An awareness imbued with compassion

100 Days of Lovingkindness

"…an individual keeps pervading the first direction — as well as the second direction, the third, and the fourth — with an awareness imbued with compassion. Thus he keeps pervading above, below, and all around, everywhere and in every respect the all-encompassing cosmos with an awareness imbued with compassion: abundant, expansive, immeasurable, free from hostility, free from ill will."

I want to focus on the phrase, of the Buddha's, "an awareness imbued with compassion," because I think it's rather important.

Here's something you can try in your meditation. When I'm teaching, often at the beginning of a period of practice I'll suggest that people become aware of the light, and space, and sound around them. It's the space that's particularly important to notice. I encourage them to feel the space in front, behind, to the sides — even above and below.

We have this sense of space as one of our senses, although we tend to neglect it in favor of the big five. If the room you're in was plunged into darkness so that you couldn't see anything at all, you could still point to the door. You would still have a sense of how far it was to each of the walls around you.

It can feel like your mind is filling the space around you. Our awareness seems expansive.

And then I ask people to become aware — in addition — to the inner space of their experience, noticing the sensations that are arising in the body, noticing thoughts and feelings.

There can be a tendency at this point for our awareness to move completely inwards. We drop our awareness of the outer world, and focus exclusively on what's inside. But interesting things happen when you remain aware of outer experience and inner experience simultaneously.

Usually this spacious, open awareness brings about a sense of quiet in the mind. Our thoughts slow down, and may stop altogether. There will inevitably be a tendency for the mind to move either outward into the world, or inward into our physical or mental experience, but if we can find a point of balance where we are equally aware of the other and inner poles of our experience, then the mind remains very still.

This state is very restful. There's no need to go looking for our experience; it's just coming to us. We can realize that our experience of the inner and outer worlds is there all the time, and that it's "looking for our experience" that cuts us of from the totality of our experience. As soon as you focus on one thing, you exclude a thousand others. So we just rest, not focusing on anything in particular, letting our experience come to us. So this is deeply restful.

And if we can maintain that point of balance, then the sense of there being an inside and outside to our experience can begin to dissolve and, eventually, vanish altogether. On some level, there's no self or other, but simply an expansive field of undivided awareness.

So this is something I often encourage people to do at the beginning of meditation, but this is also very useful to do when we're moving into the final stage of the metta bhavana or karuna bhavana. Because at this point, when we imbue our mind with compassion, we're also imbuing our world with compassion.

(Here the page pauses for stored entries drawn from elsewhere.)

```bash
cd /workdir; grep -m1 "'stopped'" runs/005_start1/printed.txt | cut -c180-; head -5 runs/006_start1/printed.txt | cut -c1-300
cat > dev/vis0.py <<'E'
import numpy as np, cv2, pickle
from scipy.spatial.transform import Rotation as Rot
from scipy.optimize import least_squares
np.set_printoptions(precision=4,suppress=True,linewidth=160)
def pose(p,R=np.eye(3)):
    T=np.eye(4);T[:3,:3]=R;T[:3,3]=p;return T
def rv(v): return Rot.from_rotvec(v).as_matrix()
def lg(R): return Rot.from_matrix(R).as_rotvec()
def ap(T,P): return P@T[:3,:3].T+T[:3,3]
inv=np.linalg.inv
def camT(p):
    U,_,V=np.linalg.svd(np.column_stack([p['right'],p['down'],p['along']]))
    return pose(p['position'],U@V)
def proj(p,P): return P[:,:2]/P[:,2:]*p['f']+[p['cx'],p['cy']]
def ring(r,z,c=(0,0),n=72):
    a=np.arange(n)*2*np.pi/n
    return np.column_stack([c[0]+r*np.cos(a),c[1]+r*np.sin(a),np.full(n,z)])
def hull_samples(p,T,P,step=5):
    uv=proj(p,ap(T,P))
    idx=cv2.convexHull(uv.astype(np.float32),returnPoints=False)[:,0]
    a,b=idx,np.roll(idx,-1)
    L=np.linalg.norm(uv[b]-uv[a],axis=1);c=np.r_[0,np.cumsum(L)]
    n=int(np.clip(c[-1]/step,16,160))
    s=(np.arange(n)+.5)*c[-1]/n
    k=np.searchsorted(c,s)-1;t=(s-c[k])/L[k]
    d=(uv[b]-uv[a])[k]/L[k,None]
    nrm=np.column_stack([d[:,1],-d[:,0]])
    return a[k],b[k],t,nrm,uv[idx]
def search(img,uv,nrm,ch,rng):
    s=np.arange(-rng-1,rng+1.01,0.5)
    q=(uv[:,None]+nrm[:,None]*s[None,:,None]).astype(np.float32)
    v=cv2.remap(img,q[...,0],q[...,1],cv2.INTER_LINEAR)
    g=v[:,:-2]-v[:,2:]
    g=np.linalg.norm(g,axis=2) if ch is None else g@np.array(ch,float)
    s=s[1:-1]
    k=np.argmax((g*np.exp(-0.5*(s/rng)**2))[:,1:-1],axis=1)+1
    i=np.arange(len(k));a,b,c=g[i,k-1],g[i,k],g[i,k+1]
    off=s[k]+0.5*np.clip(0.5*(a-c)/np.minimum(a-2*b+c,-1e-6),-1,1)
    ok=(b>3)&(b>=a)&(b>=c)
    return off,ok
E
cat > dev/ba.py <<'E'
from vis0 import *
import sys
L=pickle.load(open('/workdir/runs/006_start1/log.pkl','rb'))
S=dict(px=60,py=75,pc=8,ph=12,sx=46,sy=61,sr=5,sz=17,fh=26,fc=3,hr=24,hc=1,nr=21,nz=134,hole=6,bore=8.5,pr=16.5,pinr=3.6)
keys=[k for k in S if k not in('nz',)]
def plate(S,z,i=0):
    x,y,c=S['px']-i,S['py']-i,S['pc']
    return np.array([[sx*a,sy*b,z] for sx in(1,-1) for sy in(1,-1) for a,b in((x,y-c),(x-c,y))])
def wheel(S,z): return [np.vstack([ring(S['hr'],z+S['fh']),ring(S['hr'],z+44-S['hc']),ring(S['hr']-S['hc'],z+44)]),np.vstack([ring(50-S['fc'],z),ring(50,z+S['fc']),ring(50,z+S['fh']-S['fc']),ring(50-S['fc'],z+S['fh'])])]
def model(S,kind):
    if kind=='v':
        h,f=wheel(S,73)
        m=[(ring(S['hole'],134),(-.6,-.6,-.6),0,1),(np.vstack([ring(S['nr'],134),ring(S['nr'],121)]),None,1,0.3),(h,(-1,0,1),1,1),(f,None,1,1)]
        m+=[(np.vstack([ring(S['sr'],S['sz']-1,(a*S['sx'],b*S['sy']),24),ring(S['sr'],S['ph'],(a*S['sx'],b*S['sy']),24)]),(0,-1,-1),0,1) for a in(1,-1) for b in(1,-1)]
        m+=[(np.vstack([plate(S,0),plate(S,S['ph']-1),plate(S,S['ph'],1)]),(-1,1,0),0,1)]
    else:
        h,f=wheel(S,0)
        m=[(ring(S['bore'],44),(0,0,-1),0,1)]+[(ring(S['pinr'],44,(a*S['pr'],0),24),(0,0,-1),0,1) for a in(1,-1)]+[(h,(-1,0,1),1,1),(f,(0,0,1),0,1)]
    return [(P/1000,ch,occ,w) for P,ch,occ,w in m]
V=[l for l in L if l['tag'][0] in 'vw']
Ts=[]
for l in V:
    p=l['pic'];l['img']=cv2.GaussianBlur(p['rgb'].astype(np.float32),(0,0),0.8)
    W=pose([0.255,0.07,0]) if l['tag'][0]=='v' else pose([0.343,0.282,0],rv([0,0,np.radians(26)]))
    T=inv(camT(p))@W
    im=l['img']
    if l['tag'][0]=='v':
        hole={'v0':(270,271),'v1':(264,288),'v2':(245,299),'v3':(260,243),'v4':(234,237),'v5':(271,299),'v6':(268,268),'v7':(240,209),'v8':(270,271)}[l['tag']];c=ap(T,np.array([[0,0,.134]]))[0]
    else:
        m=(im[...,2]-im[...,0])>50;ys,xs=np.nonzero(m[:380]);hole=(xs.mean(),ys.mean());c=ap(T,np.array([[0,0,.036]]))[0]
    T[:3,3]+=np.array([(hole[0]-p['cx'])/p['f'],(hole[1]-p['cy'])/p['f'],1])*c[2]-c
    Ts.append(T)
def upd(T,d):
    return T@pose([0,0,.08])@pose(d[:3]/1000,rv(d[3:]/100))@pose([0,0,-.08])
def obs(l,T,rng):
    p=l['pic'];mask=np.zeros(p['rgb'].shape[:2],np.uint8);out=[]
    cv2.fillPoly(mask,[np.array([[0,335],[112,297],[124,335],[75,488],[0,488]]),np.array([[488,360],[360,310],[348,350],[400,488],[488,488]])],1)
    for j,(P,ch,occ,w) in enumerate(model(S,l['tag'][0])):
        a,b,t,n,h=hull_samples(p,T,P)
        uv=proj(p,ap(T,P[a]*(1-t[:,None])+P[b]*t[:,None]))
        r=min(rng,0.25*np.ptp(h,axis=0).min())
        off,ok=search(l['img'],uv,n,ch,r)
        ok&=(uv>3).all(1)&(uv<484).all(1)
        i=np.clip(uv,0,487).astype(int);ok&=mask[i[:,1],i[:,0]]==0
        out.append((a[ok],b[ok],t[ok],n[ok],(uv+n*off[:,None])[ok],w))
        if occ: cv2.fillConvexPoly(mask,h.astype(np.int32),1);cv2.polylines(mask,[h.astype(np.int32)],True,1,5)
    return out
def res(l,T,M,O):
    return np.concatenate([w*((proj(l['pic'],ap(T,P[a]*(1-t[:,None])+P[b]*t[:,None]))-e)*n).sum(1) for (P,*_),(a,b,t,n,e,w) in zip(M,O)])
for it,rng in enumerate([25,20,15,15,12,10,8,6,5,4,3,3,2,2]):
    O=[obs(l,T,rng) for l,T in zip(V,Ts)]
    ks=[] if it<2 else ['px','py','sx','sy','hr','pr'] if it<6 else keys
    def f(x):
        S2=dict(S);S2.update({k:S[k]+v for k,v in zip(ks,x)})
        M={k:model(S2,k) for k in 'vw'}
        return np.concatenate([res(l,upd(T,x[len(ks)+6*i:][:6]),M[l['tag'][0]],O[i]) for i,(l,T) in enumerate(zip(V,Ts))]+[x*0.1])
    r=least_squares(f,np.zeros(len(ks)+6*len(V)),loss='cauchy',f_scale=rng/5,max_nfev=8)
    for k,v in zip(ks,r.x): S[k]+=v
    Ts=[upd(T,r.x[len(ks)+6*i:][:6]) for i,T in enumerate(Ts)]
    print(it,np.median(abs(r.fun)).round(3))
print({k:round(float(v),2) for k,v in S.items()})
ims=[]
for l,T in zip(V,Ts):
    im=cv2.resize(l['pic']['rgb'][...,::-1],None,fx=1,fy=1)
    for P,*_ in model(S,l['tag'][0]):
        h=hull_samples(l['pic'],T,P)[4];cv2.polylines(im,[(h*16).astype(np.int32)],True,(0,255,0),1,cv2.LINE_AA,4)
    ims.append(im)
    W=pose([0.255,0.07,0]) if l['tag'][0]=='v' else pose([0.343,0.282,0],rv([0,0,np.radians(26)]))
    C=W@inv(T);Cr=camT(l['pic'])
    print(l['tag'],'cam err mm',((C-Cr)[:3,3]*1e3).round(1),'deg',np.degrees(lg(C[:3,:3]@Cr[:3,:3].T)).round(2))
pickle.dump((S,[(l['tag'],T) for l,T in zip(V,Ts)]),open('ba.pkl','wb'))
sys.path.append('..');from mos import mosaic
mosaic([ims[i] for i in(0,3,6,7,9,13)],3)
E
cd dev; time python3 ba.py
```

Basically, at this point, any being you happen to meet is going to be met with a compassionate awareness. You might "meet" these beings by hearing their voices, or their car engines, or even by hearing the sound of the airplanes they're in. You might meet them just by knowing that they're present, in the way that you know when your partner is in the next room even if they're silent, or know that there are neighbors in the house next door. Or you may meet them in your mind. You might think of the people who have been in the practice; you're simply receiving an awareness of them into your compassionate mind. Or you might think of people in some far-away country. And of course you are meeting yourself all the time, since both the inner is in your awareness as well as the outer; remember we just have one unified field of awareness. And all of these beings that you come across are met with compassion; you are aware of them as beings who want to be happy and to be free from suffering, and as beings who nevertheless suffer, and you wish that they be free from suffering.

So we have "an awareness imbued with compassion … abundant, expansive, immeasurable, free from hostility, free from ill will." There are no boundaries to the mind.

You can try this exercise of being aware of the inner and outer worlds simultaneously anytime. I'm doing it right now as I type this post. I do it as I'm walking or driving. In fact some of the Buddha's instructions on walking meditation include an awareness of space: "Percipient of what is behind and in front, you should determine on walking back and forth."

This expansive, open, non-self-focused awareness is very accessible. And then all we have to do is to imbue our awareness with compassion, and every being we encounter will be met with kindness and with a desire that they be free from suffering.